With the fast approaching August bank holiday, it seemed appropriate to recap our last long weekend adventure – a left-side road trip in Pembrokeshire, Wales.
I am amazed by how few British actually explore their own country(ies?). They think, why would anyone explore the UK on holiday when a short flight can put them on the golden beaches of Spain? We were itching to use our camping gear on this side of the Atlantic without breaking the bank, and road trips are a great way to see a country. Cars can take you to places you couldn’t explore easily, if at all, by public transit alone. So, we headed to the west coast of Wales.
Getting there: by Rental Car
We rented a car from Heathrow, as to avoid actually driving in central London.
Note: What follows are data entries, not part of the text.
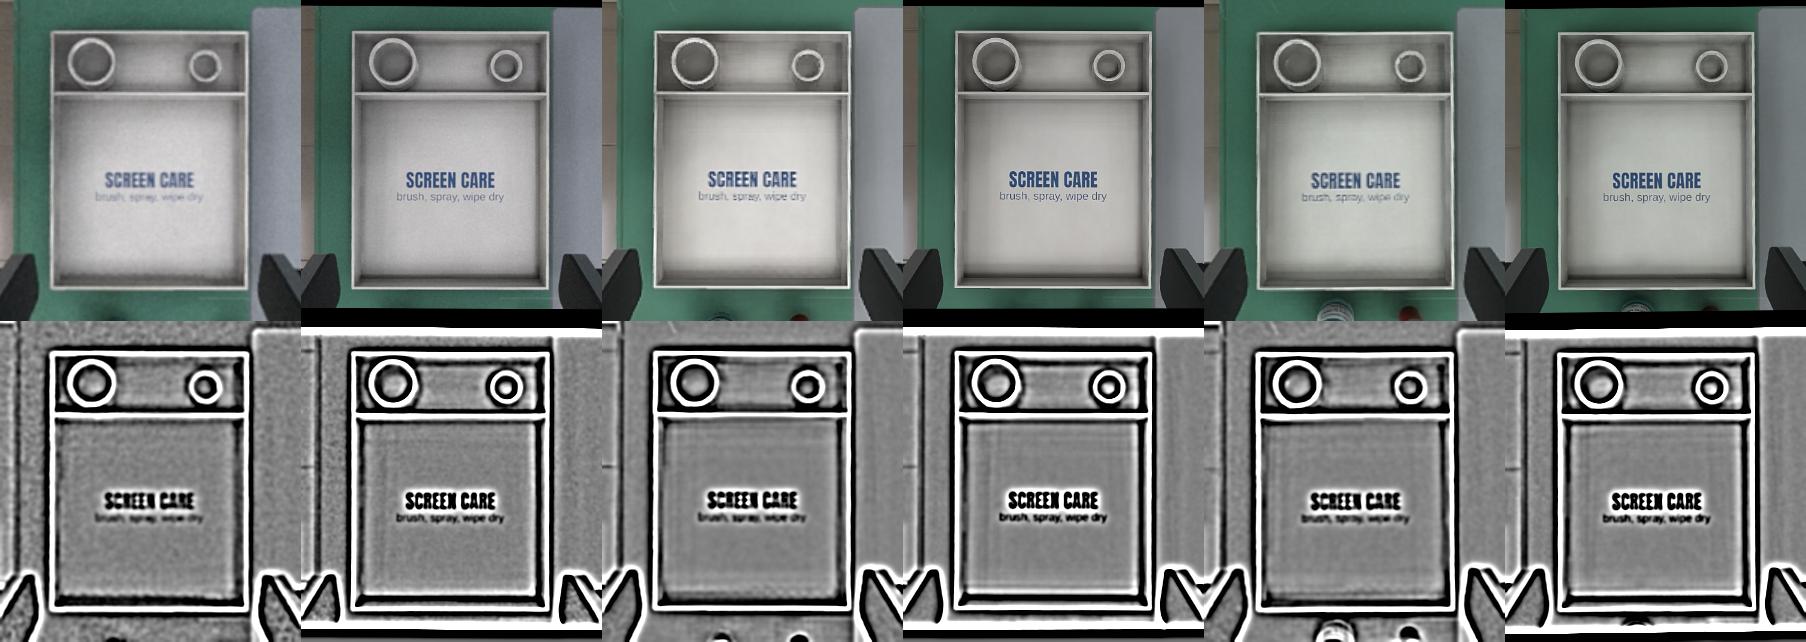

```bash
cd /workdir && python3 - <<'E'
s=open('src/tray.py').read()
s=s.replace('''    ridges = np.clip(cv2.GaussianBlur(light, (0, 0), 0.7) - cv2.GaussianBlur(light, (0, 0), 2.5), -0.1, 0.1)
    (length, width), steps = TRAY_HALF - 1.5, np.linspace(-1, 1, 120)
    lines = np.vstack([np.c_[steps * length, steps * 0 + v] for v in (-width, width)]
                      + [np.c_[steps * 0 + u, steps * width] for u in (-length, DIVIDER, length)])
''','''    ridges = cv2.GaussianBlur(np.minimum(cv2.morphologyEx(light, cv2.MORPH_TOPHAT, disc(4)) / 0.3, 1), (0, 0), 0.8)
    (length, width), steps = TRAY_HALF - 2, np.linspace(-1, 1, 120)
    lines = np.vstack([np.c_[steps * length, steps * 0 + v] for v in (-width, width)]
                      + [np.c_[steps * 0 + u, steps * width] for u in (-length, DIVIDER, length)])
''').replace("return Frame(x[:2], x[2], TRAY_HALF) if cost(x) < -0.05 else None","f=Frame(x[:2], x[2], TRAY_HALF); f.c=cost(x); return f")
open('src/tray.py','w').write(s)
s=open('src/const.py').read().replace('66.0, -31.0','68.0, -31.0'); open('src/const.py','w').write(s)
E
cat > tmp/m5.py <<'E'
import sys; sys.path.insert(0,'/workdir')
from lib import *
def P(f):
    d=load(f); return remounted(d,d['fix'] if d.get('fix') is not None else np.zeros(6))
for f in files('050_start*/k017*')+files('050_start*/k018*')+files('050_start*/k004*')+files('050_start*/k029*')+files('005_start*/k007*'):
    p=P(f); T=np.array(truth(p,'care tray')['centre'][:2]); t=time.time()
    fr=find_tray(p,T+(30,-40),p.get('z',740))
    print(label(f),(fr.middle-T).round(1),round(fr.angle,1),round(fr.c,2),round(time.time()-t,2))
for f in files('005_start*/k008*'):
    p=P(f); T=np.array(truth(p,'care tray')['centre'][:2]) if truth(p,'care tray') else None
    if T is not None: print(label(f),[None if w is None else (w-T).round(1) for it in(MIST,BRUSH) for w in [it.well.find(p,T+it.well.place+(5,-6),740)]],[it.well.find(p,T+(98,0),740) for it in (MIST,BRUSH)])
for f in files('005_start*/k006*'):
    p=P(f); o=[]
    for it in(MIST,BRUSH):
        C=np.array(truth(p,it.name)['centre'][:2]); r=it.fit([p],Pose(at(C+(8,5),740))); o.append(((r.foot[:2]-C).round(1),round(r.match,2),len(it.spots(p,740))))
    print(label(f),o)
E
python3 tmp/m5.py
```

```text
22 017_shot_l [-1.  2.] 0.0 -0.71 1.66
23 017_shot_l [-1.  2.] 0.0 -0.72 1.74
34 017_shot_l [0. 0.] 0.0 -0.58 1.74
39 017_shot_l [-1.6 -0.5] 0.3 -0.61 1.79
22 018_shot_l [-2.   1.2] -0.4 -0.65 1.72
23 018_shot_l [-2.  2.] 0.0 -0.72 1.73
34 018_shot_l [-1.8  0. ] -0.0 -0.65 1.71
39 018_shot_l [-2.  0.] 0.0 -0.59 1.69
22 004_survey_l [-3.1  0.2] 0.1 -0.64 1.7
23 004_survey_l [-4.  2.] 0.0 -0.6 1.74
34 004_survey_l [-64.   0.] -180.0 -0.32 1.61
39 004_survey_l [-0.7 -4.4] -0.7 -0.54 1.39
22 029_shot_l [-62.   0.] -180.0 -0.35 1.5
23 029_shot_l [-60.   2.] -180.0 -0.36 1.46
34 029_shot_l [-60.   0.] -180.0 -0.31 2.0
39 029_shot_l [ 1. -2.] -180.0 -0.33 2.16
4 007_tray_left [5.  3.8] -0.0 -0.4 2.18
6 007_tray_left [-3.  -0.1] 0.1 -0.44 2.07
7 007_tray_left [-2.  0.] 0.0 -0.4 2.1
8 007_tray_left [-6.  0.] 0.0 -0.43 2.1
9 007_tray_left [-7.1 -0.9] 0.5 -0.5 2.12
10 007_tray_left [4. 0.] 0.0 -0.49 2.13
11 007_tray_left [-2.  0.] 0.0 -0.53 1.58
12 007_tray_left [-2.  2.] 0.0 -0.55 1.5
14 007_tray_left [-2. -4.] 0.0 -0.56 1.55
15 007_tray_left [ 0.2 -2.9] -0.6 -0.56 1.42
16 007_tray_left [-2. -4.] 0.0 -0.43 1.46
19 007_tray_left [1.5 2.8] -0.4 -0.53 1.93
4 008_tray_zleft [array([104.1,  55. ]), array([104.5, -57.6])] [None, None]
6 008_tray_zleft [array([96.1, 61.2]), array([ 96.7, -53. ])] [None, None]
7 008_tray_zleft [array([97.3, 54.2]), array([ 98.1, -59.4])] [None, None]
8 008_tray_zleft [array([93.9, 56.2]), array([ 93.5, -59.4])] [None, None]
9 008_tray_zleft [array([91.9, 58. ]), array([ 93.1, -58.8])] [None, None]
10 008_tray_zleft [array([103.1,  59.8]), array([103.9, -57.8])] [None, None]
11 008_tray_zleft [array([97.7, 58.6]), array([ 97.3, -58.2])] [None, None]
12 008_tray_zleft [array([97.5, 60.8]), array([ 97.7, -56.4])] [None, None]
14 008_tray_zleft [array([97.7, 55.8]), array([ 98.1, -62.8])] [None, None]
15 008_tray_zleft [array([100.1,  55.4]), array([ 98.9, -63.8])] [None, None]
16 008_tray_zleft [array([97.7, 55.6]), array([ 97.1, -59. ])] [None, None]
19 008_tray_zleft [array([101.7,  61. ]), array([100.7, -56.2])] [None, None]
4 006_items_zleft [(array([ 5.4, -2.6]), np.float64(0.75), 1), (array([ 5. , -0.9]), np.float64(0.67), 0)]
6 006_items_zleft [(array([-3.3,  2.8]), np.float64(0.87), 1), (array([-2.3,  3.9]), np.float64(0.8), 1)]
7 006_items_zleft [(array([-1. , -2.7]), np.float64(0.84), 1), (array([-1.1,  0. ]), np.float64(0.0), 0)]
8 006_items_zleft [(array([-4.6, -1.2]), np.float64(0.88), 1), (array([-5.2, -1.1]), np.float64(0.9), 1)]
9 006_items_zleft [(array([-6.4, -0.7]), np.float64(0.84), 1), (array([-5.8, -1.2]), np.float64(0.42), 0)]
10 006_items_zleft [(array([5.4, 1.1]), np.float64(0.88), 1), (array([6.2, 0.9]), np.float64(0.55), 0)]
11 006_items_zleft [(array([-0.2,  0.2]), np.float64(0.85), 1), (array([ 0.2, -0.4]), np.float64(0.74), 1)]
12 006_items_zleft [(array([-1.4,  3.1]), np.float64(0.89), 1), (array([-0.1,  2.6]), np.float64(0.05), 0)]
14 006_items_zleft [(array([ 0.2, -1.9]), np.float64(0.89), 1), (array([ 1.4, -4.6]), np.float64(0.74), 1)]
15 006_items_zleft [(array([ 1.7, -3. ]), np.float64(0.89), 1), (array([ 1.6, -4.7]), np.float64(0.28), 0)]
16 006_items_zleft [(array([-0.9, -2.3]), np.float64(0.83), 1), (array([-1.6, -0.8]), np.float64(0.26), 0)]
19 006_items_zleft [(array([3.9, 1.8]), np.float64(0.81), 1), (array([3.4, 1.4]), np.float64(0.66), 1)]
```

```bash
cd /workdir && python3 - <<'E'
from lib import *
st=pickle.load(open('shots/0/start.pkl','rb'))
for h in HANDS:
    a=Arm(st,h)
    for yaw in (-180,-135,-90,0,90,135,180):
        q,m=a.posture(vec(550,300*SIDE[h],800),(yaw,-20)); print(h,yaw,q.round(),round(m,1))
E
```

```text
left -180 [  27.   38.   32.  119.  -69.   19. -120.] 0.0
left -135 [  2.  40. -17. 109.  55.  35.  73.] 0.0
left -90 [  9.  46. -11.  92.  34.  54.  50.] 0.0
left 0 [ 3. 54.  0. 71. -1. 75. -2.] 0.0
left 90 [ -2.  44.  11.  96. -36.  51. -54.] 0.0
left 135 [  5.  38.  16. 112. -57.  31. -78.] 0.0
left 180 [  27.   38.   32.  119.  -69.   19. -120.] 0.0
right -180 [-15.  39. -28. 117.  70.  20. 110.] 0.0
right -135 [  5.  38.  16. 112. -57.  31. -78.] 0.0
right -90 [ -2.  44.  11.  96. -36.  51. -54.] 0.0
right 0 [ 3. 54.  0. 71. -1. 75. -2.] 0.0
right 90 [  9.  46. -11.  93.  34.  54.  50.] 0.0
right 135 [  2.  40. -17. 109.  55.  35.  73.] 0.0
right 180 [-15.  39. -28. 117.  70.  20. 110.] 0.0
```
If you decide to road trip, book your car as early as possible to get the best rates! As we decided last minute, the fees were rather high – around £100 for three days (but you can find them for 1/3 of that). I would also recommend leaving either Friday evening or very early Saturday, as the traffic is horrific on Saturday mid-morning.
As a tourist, we can rent a car in the UK with a US license, but as residents, we are only allowed to drive for one year before getting an international license. The left side of the road was easier to get used to that I thought, but staying centered in my lane (sitting on the right side of the car) was a far bigger challenge. It took some serious focus to not drift into the next lane.
Stay: in a Tent
Dale, Wales, was a quaint town on the coast we called home for the weekend. We camped at Dale Hill Farm – it had a great view of the water and at only £12 per night, it was reasonably affordable for a bank holiday.
This was our first time seeing how British people camp – and we quickly realized our tent was lacking in comparison. Next to caravans are massive luxury tents, seeming to hold several bedrooms, living room, and kitchen space. Foldaway picnic tables, literal kitchen stoves, and pantries stocked full of snacks made our humble 2-person home look a little pathetic, but for now it’s still all we need.
Things to do
We happened to be in town for the annual local Beer & Cider Festival – allowing us to enjoy the coastal town, some affordable local brews, and a couple commemorative glasses to remember our stay.
During the day we walked along the coast – starting at Marloes Sands and heading all the way to St. Anne’s Head, circling back around to our campsite. This was the first introduction to amazing coastlines, surrounded by wildflowers and stunning views. (This trip eventually inspired my South West Coast Path adventure.) We walked from our campsite, but it was quite a long day, so you could easily take a drive to Marloes or to the lighthouse at St Annes, picking up and walking as you please.
The wildflowers were my favorite – buttercups, foxgloves, Queen Anne’s lace, lining the country roads everywhere we went. Absolutely inspiring for my future garden, where I can pop out and cut as many fresh flowers as I please to adorn my kitchen table. Fields of yellow calling to be admired around every turn. Unreal views. Watch out for stinging nettle.
We loved Wales and are so excited to go back, especially to visit Snowdonia.